07/30/2012
New Method for Delivering Biologically Active Molecules into Algae Cells
GR-MoTrs could prove useful with many industrially significant or academically interesting species.
The Science
Algae can produce a wide variety of biofuels, chemical building blocks, nutrients, and proteins using sunlight as an energy source and carbon dioxide or other simple carbon compounds. DOE scientists at Lawrence Berkeley Lab have developed a new method to deliver radioactive or fluorescently labeled small molecules or protein probes into algal cells to monitor cellular messengers such as mRNA, gene expression or to develop biosensors. A molecular probe’s ability to pass through the cell membrane is often restricted by its water and lipid solubility. The new method overcomes these restrictions, enabling transport of molecules across the cell wall and membrane barriers. Researchers describe a general molecular method based on guanidinium-rich molecular transporters (GR-MoTrs) for bringing small and large cargos into algal cells. The transporter technology is broadly applicable and can be used for the delivery of labeled probes into algal cells for the development of sensitive biological assays for dynamic imaging of gene expression.

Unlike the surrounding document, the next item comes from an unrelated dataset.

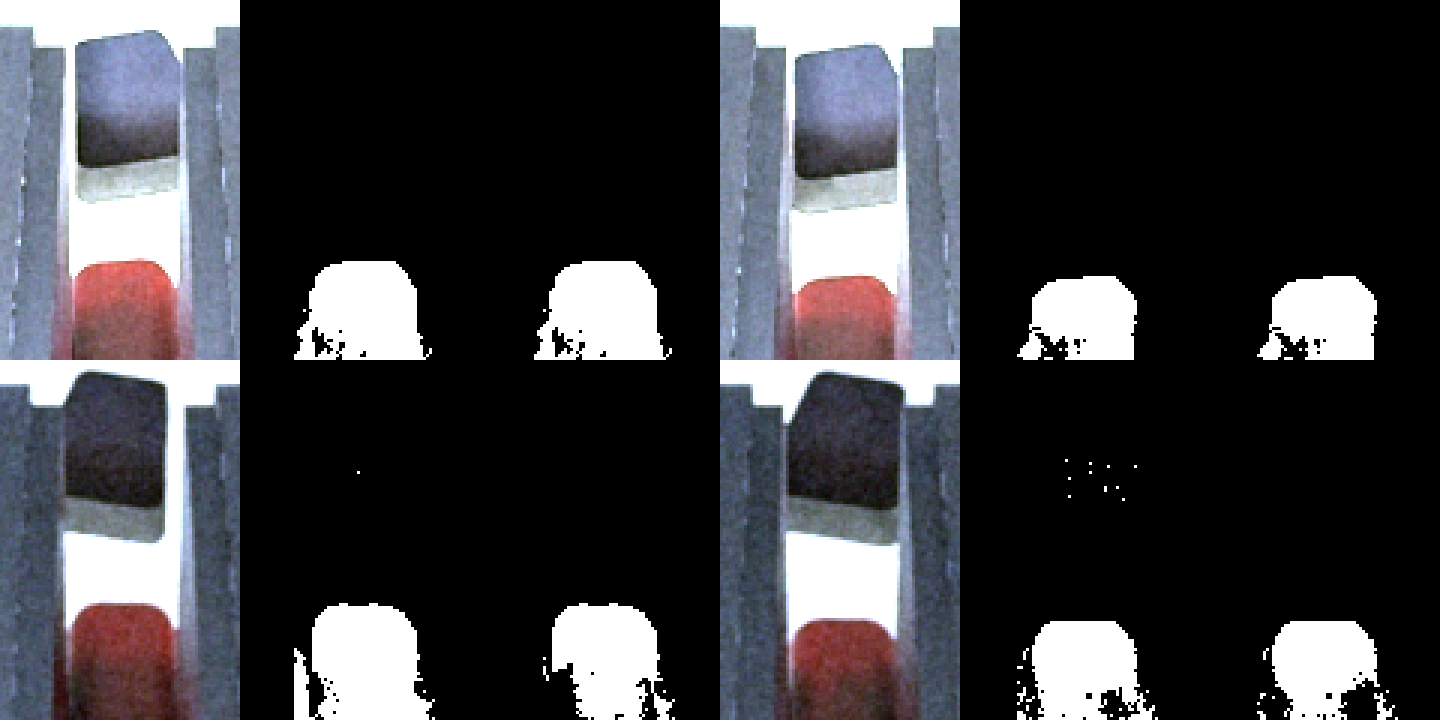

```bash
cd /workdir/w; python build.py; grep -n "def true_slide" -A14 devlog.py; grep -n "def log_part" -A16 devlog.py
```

The technique is being further developed to transport genetic materials and for probing changes in the carbon metabolism of these cells. These advances will enable scientists to improve algae as a tool for a wide variety of applications.
The Impact
This is the first example of GR-MoTr-mediated transport into any species of algae and notably involves efficient passage across cell wall and membrane barriers. Importantly, this method was shown to work with protein cargo, including a catalytically competent enzyme, in C. reinhardtii.
Summary
Interest in algae has significantly accelerated with the increasing recognition of their potentially unique role in medical, materials, energy, bioremediation, and synthetic biological research. However, the introduction of tools to study, control, or expand the inner-workings of algae has lagged behind. Significantly, this method is shown to work in wild-type algae that have an intact cell wall. Developed using Chlamydomonas reinhardtii, this method is also successful with less studied algae including Neochloris oleoabundans and Scenedesmus dimorphus thus providing a new and versatile tool for algal research. A molecular method to deliver, on variable scale, small molecules, probes, and biomacromolecules across the cell wall and membrane of wild-type algae, as required to probe and manipulate intracellular pathways in intact algae, would enable new opportunities in algal research and in the use of algae as photoautotrophic tools for synthetic biology. At the same time, such studies would serve to advance our understanding of biological barriers, a goal of central significance in the life sciences and agricultural and medical research.
References
Hyman, J. M., E. I. Geihe, B. M. Trantow, B. Parvin, and P. A. Wender. 2012 “A Molecular Method for the Delivery of Small Molecules and Proteins Across the Cell Wall of Algae Using Molecular Transporters,” Proceedings of the National Academy of Sciences (USA) 109(33), 225-230. DOI: 10.1073/pnas.1202509109.